Perante esta situação de crise em que foi isolado e ameaçado, o Procurador-Geral dirigiu-se ao seu ministro de tutela, o Ministro da Marinha e das Colónias, para denunciar os atos ilegais cometidos contra Furcy e a pressão exercida sobre a justiça. Em vão, uma vez que, em todo o caso, os seus alertas só chegariam após o seu regresso a França Metropolitana (ver abaixo).
Por seu lado, Furcy contestou a sua detenção e encarceração, sendo que Maître Petitpas, o advogado que lhe tinha sido atribuído, salientou o seguinte:
– a sua mãe, sendo indiana, nunca poderia ter sido escrava,
– ela tinha-se tornado livre desde o momento em que tocou o solo francês, de acordo com a regra «ninguém é escravo em França»,
– em todo o caso:
– a Sra. Routier não tinha qualquer título de propriedade,
– Madeleine tinha sido alforriada,
– tendo nascido indiano e de uma mulher livre e alforriada, Furcy não podia ser submetido à escravatura.
O tribunal de primeira instância de Saint-Denis rejeitou o seu pedido em 17 de dezembro de 1817 e, portanto, considerou Furcy um escravo com a seguinte argumentação:
– não se justificava que a sua mãe «fosse de condição livre na época em que tinha sido passada da Demoiselle Dispense para a posse do Sieur e da Dame Routier, que durante dezasseis anos consecutivos a recensearam como sua escrava»,
– se Furcy tinha nascido durante o tempo em que a sua mãe era escrava, as crianças com menos de sete anos na altura da emancipação da mãe não gozavam do mesmo direito.

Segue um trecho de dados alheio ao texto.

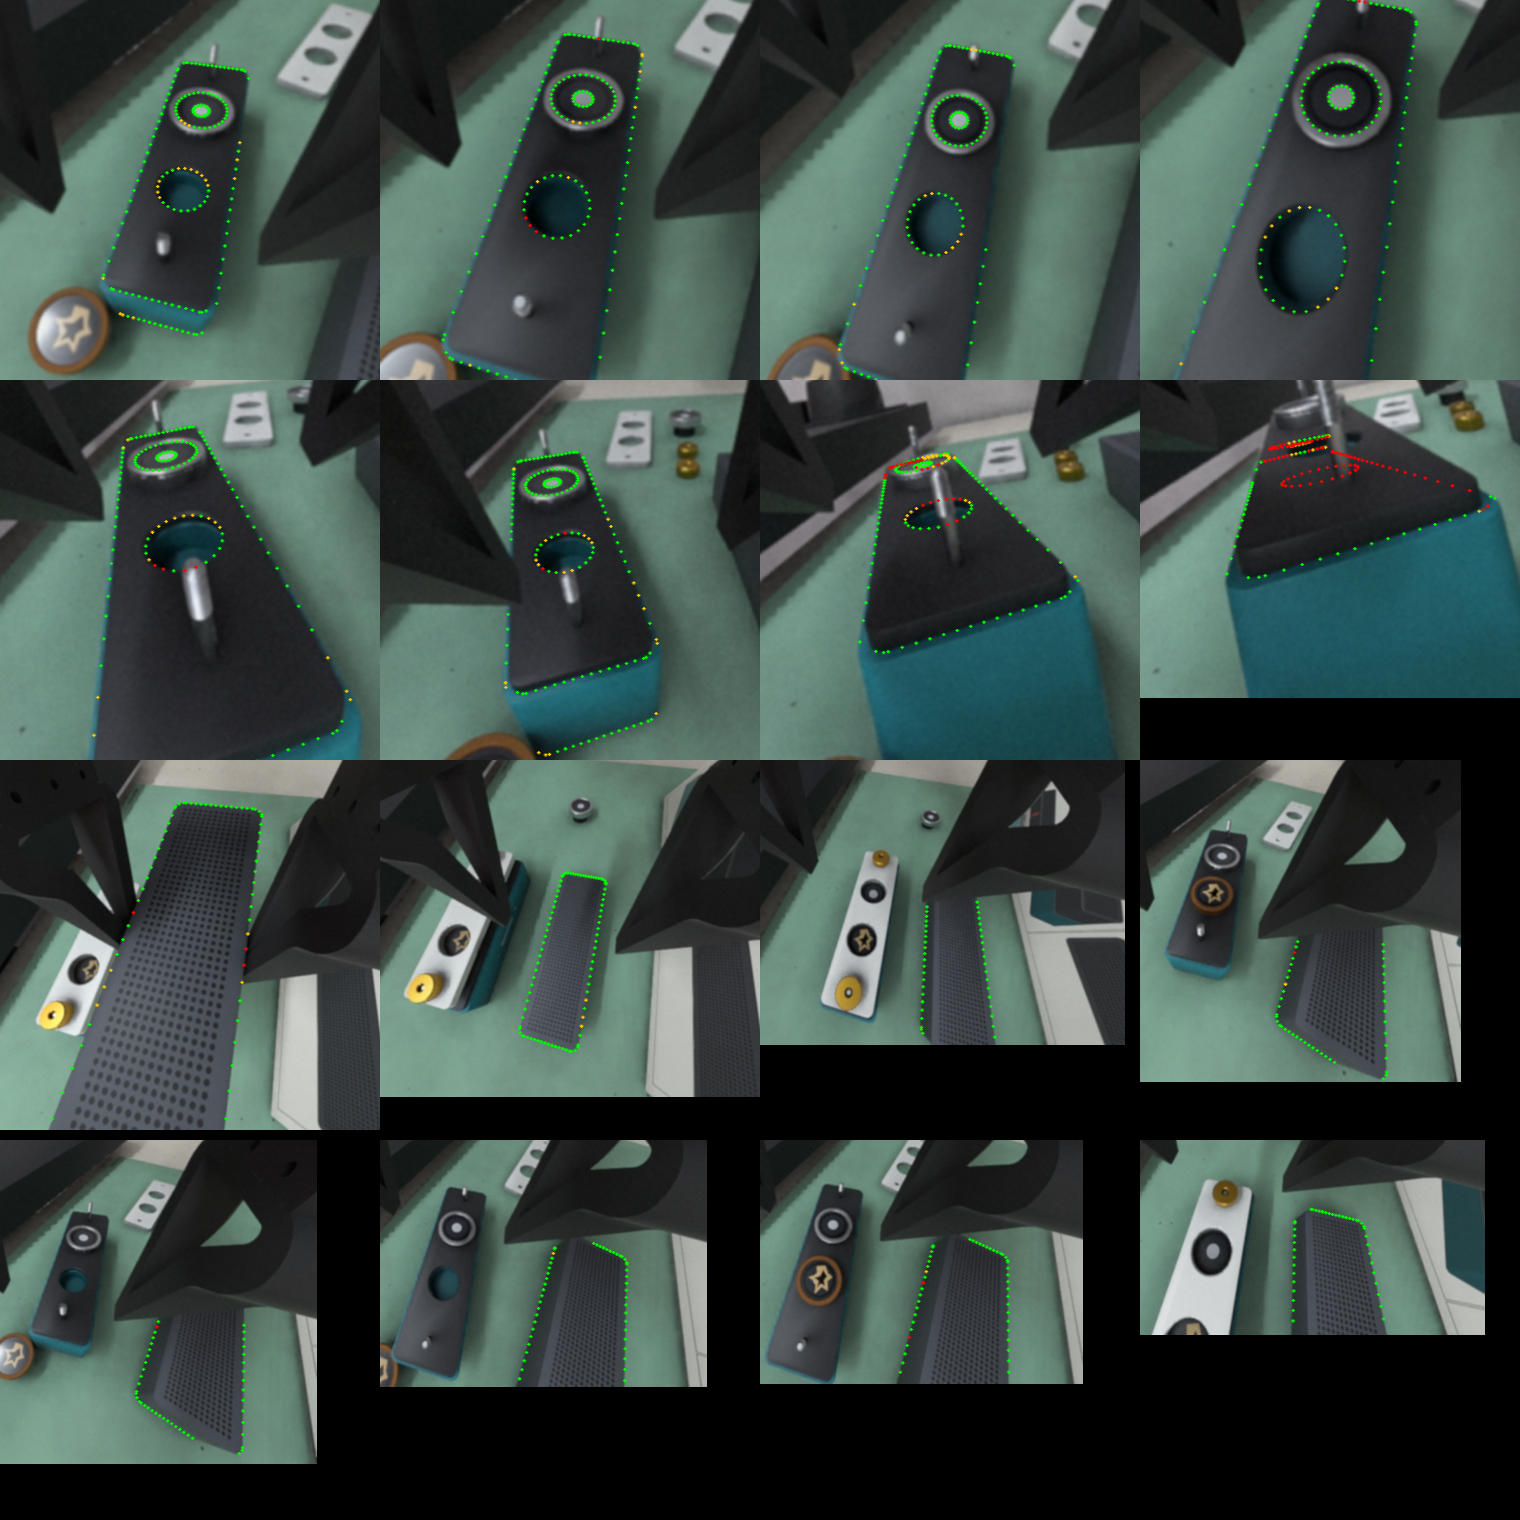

O destino de Furcy foi assim selado, bem como o dos seus defensores: tendo perdido a confiança das autoridades da ilha, privado de tratamento e, além disso, pai de um recém-nascido, Gilbert Boucher resignou-se a deixar a Reunião em dezembro de 1817, apenas seis meses após a sua chegada. Quanto a Jacques Sully-Brunet, foi suspenso das suas funções.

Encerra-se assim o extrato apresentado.